REPUBLIKA.CO.ID, LAMPEDUSA -- Sekitar 100 migran yang mengarungi laut Mediterania dalam kapal-kapal kecil mendarat di pulau Lampedusa, Italia sebelah selatan, Kamis malam (23/7). Pendaratan tersebut merupakan yang terbaru dalam gelombang kedatangan kapal migran ke wilayah itu.
Sebelumnya, sekitar 15 kapal kecil yang mengangkut sekitar 300 migran tiba di Lampedusa antara pada Rabu malam (22/7) dan Kamis. Petugas pusat penahan migran di Lampedusa menyebutkan para migran itu datang dari Libya.
Mereka ada yang memang diselamatkan dari laut dan ada pula yang berhasil mencapai daratan sendiri. Kapal-kapal kecil yang baru tiba itu --beberapa hanya mengangkut delapan orang-- menambah jumlah migran yang hampir mencapai seribu orang di pulau tersebut dalam kedatangan selama tiga hari terakhir.
Sekitar seribu orang migran kini ditempatkan di pusat detensi, yang sebenarnya diperuntukkan bagi 100 orang saja. Pemerintah setempat telah mengeluarkan perintah pemindahan darurat terhadap sekitar 300 migran ke pusat penahanan di kota lain, Sicily.
Perkara kelebihan kapasitas migran di Lampedusa juga mengarah pada kemunculan kembali perihal keimigrasian sebagai isu politis. Mantan menteri dalam negeri Italia, Matteo Salvini, yang juga merupakan pemimpin Partai Lega Nord, mengunjungi Lampedusa serta pusat detensi migran pada Rabu.
Ia kemudian menuduh pemerintahan Perdana Menteri Giuseppe Conte terlalu lembek dalam menyikapi migrasi ilegal. "Saya tidak sabar kembali ke pemerintahan bersama orang-orang yang serius sehingga saya dapat menutup lagi gerbang-gerbang masuk untuk memblokade orang-orang yang nakal dan membukanya kemudian untuk warga negara yang taat hukum," kata Salvini di hadapan para pendukungnya di Lampedusa.

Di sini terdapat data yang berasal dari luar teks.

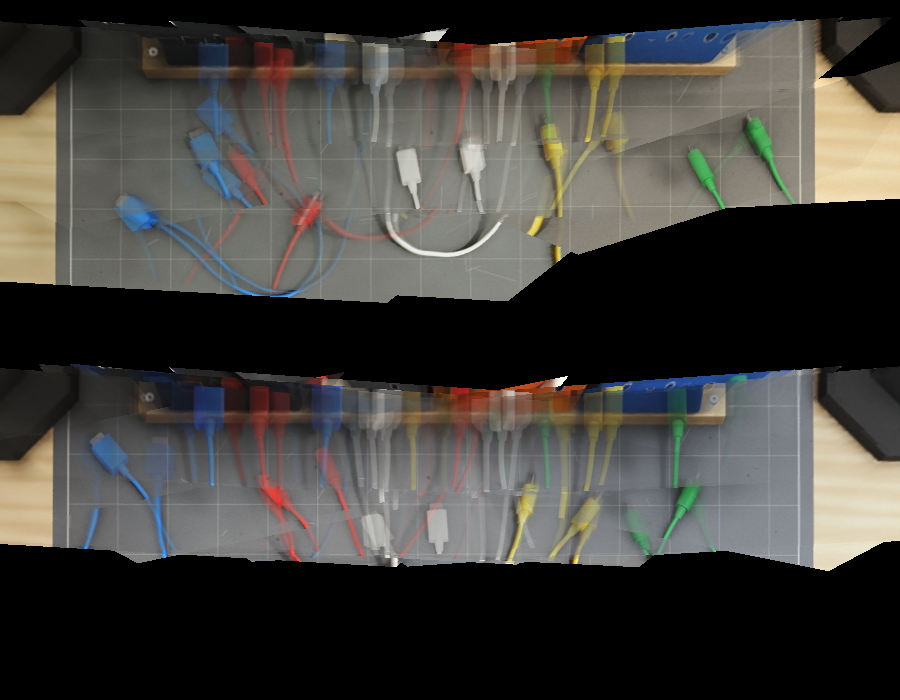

Ketika menjabat sebagai menteri, Salvini menutup pelabuhan-pelabuhan untuk hanya mempersilakan masuk kapal-kapal yang diorganisasi oleh lembaga bantuan kemanusiaan. Merespons pernyataan itu, Enrico Borghi--dari partai berkuasa, Partai Demokratik-- menuduh balik Salvini sebagai seorang demagog (politikus yang menghasut rakyat agar mendapat kekuasaan). Borghi juga menyatakan pemerintahan saat ini tidak akan membiarkan orang-orang 'tenggelam'.